A seguir, vamos explorar algumas curiosidades sobre esses pequenos companheiros!

### 1. Expectativa de vida mais longa

Os cães pequenos costumam viver mais do que os de raças médias e grandes. Enquanto um cachorro grande geralmente vive de 8 a 12 anos, os menores podem facilmente chegar aos 15 ou até 18 anos. Essa diferença se deve ao metabolismo eficiente dos cães menores e ao fato de eles desgastarem menos as articulações e o coração. Para os donos, isso significa mais tempo juntos, mas também requer mais atenção em relação à saúde e nutrição ao longo dos anos.

### 2. Temperamento corajoso e determinado

Apesar de serem pequenos, esses cães são bem destemidos. Raças como o chihuahua e o dachshund, por exemplo, foram criadas para caçar pequenos animais, o que faz com que tenham traços de coragem e vigilância. Essa confiança os leva a se comportarem como verdadeiros guardiões, latindo para avisar sobre qualquer movimento estranho. Assim, eles se tornam ótimos companheiros para quem busca proteção em casa.

### 3. Adaptabilidade a diferentes espaços

Uma das grandes vantagens dos cachorros pequenos é a facilidade de se adaptar a ambientes menores. Eles são ideais para apartamentos e casas sem quintal, pois ocupam pouco espaço e não gastam muita energia se locomovendo. No entanto, mesmo assim, eles não devem ficar sem atividades. É importante que façam caminhadas diárias e tenham momentos de brincadeiras para manter o equilíbrio físico e mental.

Esses cães têm um metabolismo acelerado e corpos menores, o que torna essencial uma dieta bem balanceada.

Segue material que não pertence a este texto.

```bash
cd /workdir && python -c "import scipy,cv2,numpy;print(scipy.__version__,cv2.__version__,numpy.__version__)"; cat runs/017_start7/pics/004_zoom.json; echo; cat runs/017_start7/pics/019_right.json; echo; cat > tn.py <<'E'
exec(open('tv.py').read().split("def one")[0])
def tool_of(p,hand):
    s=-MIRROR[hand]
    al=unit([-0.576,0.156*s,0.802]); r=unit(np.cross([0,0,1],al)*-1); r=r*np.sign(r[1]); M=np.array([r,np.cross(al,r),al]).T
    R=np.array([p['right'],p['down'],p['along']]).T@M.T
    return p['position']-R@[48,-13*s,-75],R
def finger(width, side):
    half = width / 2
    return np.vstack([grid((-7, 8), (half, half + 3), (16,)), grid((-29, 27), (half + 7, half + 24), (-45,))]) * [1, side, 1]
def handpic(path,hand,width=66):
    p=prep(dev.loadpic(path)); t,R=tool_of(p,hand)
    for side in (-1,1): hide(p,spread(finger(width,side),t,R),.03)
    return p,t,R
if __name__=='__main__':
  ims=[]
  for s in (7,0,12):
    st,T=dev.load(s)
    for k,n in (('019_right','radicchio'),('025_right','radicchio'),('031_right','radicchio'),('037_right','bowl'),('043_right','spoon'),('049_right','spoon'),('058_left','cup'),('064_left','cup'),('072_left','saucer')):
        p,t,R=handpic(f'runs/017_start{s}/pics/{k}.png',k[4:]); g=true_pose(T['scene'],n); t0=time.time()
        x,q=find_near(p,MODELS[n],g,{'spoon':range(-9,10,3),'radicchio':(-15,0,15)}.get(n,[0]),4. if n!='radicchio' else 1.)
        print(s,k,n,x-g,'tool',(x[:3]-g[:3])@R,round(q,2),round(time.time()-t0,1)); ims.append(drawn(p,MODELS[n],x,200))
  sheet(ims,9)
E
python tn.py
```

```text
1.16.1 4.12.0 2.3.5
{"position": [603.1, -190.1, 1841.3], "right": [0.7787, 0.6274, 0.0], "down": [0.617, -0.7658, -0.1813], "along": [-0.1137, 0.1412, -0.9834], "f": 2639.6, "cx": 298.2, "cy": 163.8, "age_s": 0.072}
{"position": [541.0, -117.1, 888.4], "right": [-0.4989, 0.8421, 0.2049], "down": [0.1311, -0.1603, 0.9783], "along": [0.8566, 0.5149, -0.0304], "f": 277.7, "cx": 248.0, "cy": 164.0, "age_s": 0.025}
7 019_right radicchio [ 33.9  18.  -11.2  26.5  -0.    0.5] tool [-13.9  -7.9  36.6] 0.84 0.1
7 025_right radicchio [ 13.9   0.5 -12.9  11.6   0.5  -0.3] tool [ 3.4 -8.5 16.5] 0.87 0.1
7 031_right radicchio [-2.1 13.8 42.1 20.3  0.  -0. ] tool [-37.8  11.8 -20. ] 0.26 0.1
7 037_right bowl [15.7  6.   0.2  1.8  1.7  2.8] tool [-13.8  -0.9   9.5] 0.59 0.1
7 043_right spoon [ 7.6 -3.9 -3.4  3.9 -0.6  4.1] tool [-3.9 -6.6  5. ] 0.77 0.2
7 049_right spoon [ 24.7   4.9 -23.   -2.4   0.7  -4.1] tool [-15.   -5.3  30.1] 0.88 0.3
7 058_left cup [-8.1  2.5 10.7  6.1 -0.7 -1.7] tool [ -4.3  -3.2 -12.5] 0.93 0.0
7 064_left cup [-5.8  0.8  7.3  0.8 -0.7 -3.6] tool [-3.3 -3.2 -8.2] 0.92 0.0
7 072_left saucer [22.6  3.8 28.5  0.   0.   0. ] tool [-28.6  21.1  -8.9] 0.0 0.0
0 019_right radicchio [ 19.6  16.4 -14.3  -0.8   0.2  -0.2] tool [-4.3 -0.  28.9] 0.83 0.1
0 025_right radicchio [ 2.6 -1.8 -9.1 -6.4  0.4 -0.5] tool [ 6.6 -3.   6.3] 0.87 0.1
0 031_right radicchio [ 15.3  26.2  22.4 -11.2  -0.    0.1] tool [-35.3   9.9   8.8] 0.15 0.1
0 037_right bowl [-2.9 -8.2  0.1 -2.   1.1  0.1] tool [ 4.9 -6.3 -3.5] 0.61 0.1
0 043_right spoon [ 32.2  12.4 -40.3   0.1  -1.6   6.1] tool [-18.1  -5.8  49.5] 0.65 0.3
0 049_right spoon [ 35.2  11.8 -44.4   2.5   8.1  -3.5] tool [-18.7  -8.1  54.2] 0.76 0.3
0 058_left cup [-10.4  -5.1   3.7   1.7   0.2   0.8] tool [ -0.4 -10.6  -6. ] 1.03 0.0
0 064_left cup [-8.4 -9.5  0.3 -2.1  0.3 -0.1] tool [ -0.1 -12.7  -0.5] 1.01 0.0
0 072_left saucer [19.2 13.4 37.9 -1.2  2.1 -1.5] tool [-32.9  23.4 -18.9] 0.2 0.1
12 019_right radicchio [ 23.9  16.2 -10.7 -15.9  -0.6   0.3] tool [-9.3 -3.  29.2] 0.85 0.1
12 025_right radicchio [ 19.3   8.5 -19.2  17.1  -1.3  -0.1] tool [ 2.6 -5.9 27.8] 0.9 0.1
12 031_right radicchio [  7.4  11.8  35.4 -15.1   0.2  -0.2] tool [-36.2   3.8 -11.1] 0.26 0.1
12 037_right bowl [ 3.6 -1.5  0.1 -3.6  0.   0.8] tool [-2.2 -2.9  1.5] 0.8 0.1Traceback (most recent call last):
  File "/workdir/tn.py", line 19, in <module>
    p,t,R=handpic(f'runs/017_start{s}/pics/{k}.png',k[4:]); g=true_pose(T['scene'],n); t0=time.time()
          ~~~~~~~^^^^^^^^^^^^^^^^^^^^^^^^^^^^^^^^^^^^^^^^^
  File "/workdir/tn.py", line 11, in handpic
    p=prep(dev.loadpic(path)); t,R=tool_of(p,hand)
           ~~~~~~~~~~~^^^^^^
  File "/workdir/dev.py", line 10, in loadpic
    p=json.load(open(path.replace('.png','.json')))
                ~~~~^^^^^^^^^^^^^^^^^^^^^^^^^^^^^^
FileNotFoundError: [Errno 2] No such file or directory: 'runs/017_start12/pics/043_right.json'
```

Se só comerem ração ou petiscos excessivos, podem engordar rapidinho, o que afeta articulações, coração e fígado. O ideal é que a ração seja específica para o porte e a idade, com grãos menores e ricos em nutrientes.

### 5. Estrutura corporal mais delicada

Cães pequenos têm uma estrutura mais delicada, com ossos finos e articulações sensíveis. Por isso, quedas e saltos de móveis podem causar lesões, como fraturas. Para os tutores que têm crianças pequenas, é fundamental ensinar a manusear esses pets com cuidado, evitando apertos e puxões. Evitar que eles subam em sofás ou camas altas sem ajuda é importante para garantir a segurança deles.

Além disso, a vocalização intensa é uma característica de várias raças pequenas, como o pinscher e o terrier. Esses cães foram criados para alertar sobre movimentos suspeitos, e essa herança ainda se manifesta hoje. Eles costumam latir muito, principalmente quando estão entediados ou buscando atenção.

### 7. Sensibilidade a temperaturas extremas

Cães pequenos também são mais sensíveis às temperaturas extremas. Eles perdem calor corporal mais rápido devido ao porte reduzido. Raças com pelo curto, como o chihuahua, sentem muito frio e podem precisar de roupinhas e cobertores para se aquecer. No calor, a exposição excessiva ao sol pode gerar desidratação e insolação. É importante que os tutores prestem atenção a sinais como tremores, respiração ofegante e apatia, que indicam desconforto térmico.

### 8. Necessidade de socialização

Cães de pequeno porte precisam de socialização desde filhotes para se tornarem mais confiantes e bem ajustados. Isso ajuda a evitar comportamentos agressivos ou medrosos. Levar o cachorro a parques, fazer passeios e apresentá-lo a outras pessoas e animais é sempre uma boa ideia. Assim, eles aprendem a se comportar em diferentes situações.

### 9. Atividades para gastar energia

Os pequenos pets são cheios de energia e, mesmo que ocupem pouco espaço, não podem ficar parados à toa. É fundamental oferecer atividades físicas e mentais. Brincadeiras com brinquedos, jogos de esconde-esconde e até treino de truques ajudam a manter a mente e o corpo ativos. Um passeio todo dia também é incrível para gastar energia e fortalecer o vínculo entre tutor e cão.

### 10. Preferência por companhia

Esses cachorros, por serem pequenos e muito afetuosos, tendem a ser mais carentes de atenção. Adoram a companhia dos donos e podem ficar ansiosos se deixados sozinhos por muito tempo. Isso é algo a se considerar ao escolher um cão pequeno como companheiro. Eles são ótimos para quem passa bastante tempo em casa e está disposto a dar carinho e atenção.

### 11. Cuidados na higiene

A higiene é um aspecto que não deve ser esquecido. Algumas raças, como o maltês e o shih tzu, têm pelos longos que precisam ser cuidados com frequência. Banhos regulares e escovação ajudam a evitar nós e problemas de pele. Além disso, é preciso ficar de olho nos dentes, olhos e orelhas. Manter tudo isso em dia contribui para a saúde e bem-estar do pet.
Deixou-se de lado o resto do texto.